Quasi-Maximum Exponential Likelihood Estimation of Conditional Quantiles for GARCH Models Based on High-Frequency Augmented Data
Zhenming Zhang, Shishun Zhao, Jianhua Cheng, Anze Wang

TL;DR
This paper introduces a new method for estimating risk in financial markets using high-frequency data to improve volatility predictions.
Contribution
The novelty lies in applying quasi-maximum exponential likelihood estimation to high-frequency augmented GARCH models for better conditional quantile estimation.
Findings
High-frequency data improves conditional quantile estimation in GARCH models.
Simulation studies confirm the finite-sample performance of the proposed estimators.

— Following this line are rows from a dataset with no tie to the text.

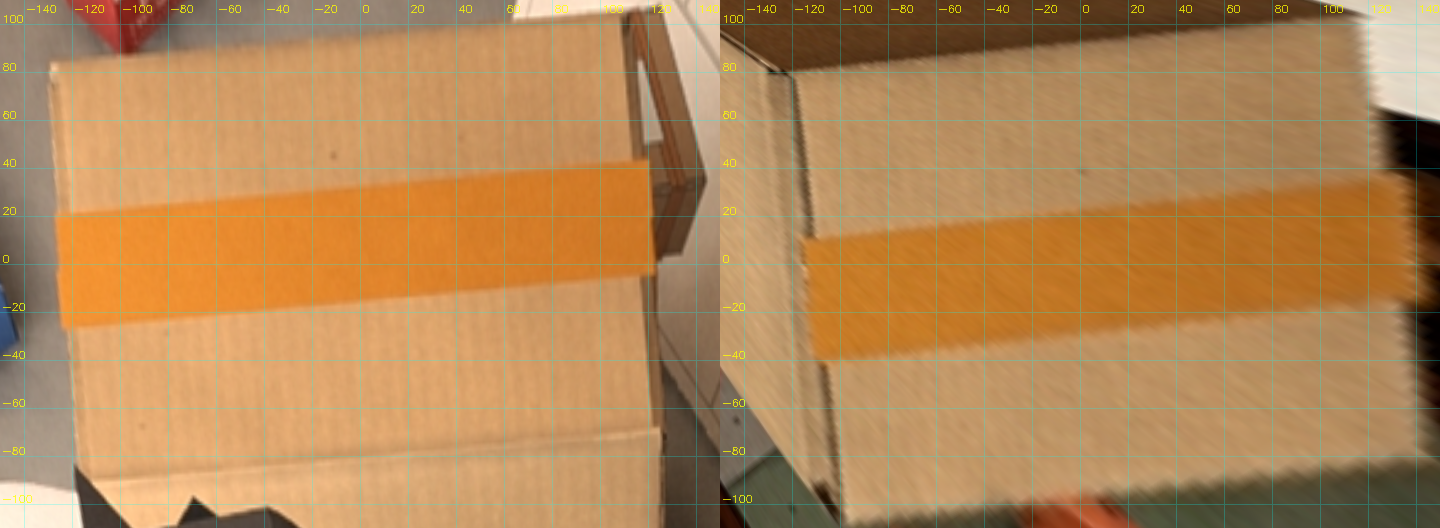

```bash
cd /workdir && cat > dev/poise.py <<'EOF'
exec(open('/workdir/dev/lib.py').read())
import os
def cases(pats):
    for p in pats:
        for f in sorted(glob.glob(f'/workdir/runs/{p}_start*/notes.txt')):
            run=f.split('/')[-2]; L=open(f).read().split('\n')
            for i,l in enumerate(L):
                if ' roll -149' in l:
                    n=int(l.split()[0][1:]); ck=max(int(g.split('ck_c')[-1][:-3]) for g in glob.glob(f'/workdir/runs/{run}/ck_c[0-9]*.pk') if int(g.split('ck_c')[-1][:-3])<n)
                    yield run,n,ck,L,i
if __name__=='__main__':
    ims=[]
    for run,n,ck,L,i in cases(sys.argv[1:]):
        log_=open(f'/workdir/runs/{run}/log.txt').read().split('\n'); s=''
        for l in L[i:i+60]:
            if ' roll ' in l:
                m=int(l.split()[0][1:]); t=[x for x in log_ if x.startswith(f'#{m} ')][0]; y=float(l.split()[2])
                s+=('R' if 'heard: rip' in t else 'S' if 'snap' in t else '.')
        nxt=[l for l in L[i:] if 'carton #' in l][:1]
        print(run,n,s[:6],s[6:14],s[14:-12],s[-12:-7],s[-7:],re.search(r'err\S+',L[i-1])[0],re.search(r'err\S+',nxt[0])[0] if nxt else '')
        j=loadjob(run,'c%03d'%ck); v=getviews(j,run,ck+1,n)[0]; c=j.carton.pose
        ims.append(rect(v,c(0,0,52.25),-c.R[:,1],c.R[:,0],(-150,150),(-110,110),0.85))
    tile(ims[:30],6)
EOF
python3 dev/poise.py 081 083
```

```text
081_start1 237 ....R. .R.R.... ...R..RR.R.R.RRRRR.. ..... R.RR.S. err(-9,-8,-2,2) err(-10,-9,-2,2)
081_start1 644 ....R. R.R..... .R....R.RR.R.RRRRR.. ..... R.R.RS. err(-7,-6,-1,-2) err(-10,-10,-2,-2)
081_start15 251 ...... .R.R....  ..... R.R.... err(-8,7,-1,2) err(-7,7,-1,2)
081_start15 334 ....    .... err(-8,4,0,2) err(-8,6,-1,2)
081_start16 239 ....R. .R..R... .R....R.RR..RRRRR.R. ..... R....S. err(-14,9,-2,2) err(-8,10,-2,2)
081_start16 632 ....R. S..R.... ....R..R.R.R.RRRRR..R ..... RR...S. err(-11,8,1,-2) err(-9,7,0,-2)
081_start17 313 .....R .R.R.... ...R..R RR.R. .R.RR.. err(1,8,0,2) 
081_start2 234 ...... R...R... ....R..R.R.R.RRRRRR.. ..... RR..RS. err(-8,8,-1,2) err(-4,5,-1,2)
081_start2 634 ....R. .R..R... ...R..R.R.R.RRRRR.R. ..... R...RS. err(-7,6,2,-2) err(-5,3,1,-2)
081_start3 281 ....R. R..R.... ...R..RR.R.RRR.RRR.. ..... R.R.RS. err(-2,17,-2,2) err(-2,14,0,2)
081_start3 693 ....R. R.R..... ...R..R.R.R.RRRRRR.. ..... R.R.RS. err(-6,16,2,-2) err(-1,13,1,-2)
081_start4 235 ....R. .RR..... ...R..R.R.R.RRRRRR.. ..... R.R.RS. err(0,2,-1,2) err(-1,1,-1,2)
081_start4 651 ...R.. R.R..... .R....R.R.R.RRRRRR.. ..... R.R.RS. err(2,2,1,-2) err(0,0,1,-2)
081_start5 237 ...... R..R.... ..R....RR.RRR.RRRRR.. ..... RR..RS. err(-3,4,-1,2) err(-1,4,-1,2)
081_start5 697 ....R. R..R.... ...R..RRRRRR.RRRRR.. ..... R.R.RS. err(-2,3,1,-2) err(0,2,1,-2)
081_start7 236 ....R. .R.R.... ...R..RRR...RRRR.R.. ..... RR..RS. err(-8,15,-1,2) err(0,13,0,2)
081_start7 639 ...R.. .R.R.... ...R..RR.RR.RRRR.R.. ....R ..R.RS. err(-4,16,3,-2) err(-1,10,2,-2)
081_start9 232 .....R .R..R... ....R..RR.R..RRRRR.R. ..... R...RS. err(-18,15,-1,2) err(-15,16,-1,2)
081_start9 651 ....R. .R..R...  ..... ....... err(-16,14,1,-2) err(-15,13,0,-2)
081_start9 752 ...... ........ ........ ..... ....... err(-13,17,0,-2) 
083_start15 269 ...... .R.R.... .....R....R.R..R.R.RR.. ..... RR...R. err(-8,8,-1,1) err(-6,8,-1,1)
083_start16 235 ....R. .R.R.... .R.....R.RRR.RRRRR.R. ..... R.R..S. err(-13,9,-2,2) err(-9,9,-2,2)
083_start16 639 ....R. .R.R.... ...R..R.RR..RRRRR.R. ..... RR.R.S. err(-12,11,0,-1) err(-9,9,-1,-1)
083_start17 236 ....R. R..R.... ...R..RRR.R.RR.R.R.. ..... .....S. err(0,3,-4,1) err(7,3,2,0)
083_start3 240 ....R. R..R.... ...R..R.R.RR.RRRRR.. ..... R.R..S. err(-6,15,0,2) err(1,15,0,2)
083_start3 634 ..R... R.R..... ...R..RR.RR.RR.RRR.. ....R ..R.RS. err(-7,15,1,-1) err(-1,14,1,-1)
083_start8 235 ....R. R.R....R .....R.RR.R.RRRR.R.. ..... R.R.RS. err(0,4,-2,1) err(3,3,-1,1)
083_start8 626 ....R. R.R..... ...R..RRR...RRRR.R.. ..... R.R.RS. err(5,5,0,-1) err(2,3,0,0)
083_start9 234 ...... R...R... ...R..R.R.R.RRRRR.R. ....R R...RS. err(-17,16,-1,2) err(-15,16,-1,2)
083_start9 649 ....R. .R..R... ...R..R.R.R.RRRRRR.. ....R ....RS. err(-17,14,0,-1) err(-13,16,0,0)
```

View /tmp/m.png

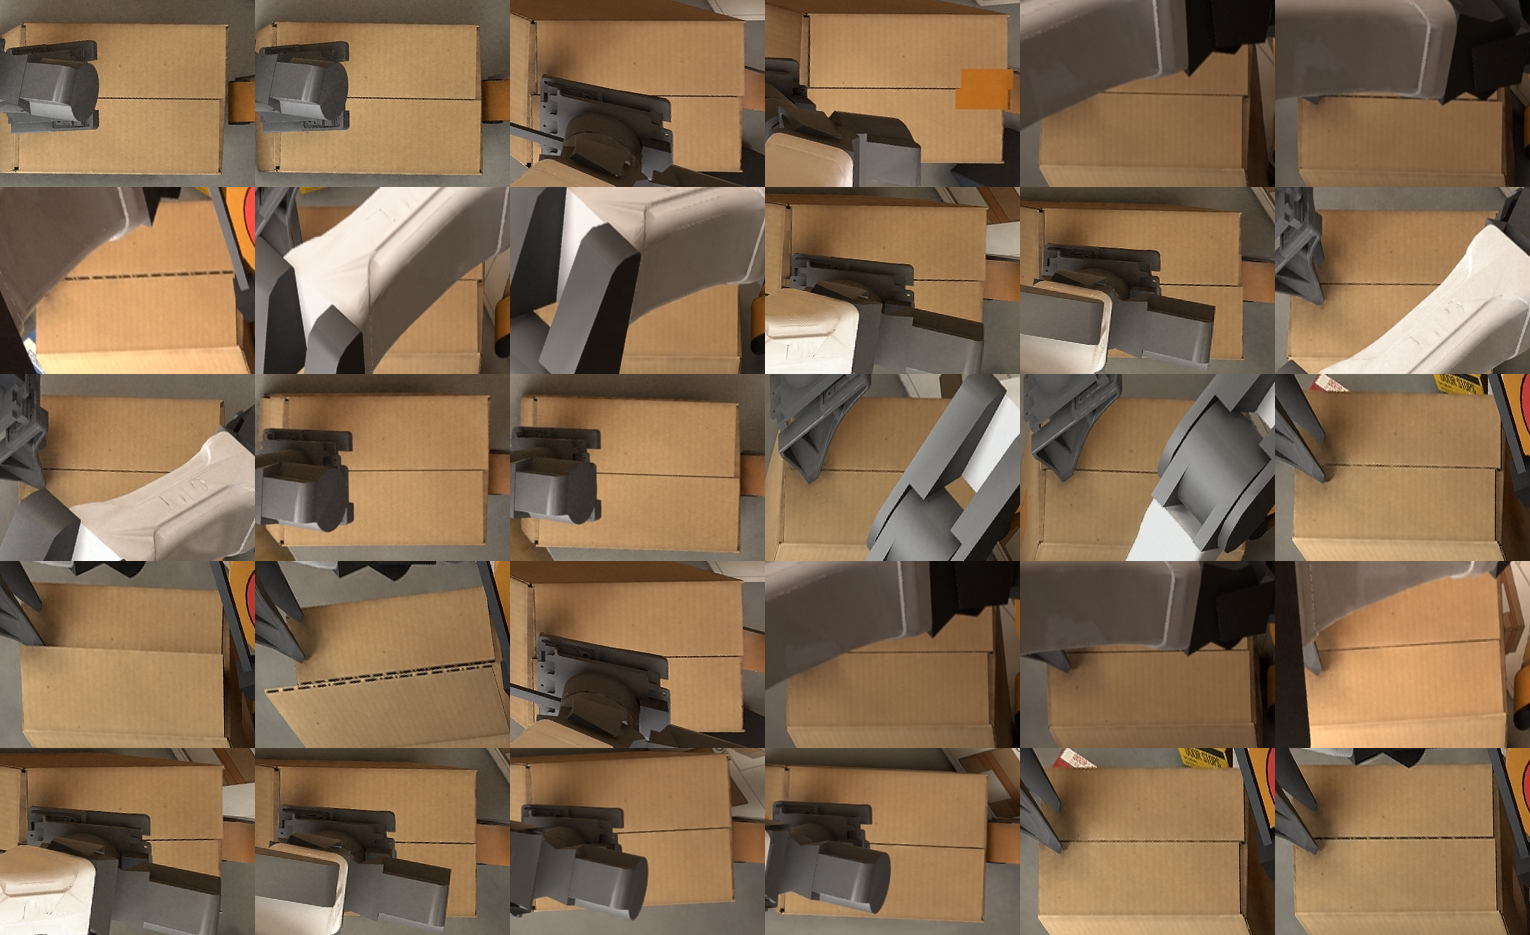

Empirical results show significant improvements in risk measures like Value-at-Risk.
Abstract
GARCH models play a fundamental role in modeling time-varying volatility in financial return series. In practice, financial returns are also well known to exhibit heavy-tailed distributions, which naturally motivates the use of quasi-maximum exponential likelihood estimation (QMELE) for accurately capturing tail behavior and risk measures such as Value-at-Risk. At the same time, the increasing availability of intraday high-frequency data has led to the development of high-frequency augmented GARCH models, which incorporate intraday information into conventional low-frequency volatility frameworks. By exploiting transaction-level data recorded at very fine time scales, these models are able to capture intraday volatility dynamics and market microstructure effects that are not reflected in standard low-frequency observations. Against this background, this paper studies conditional…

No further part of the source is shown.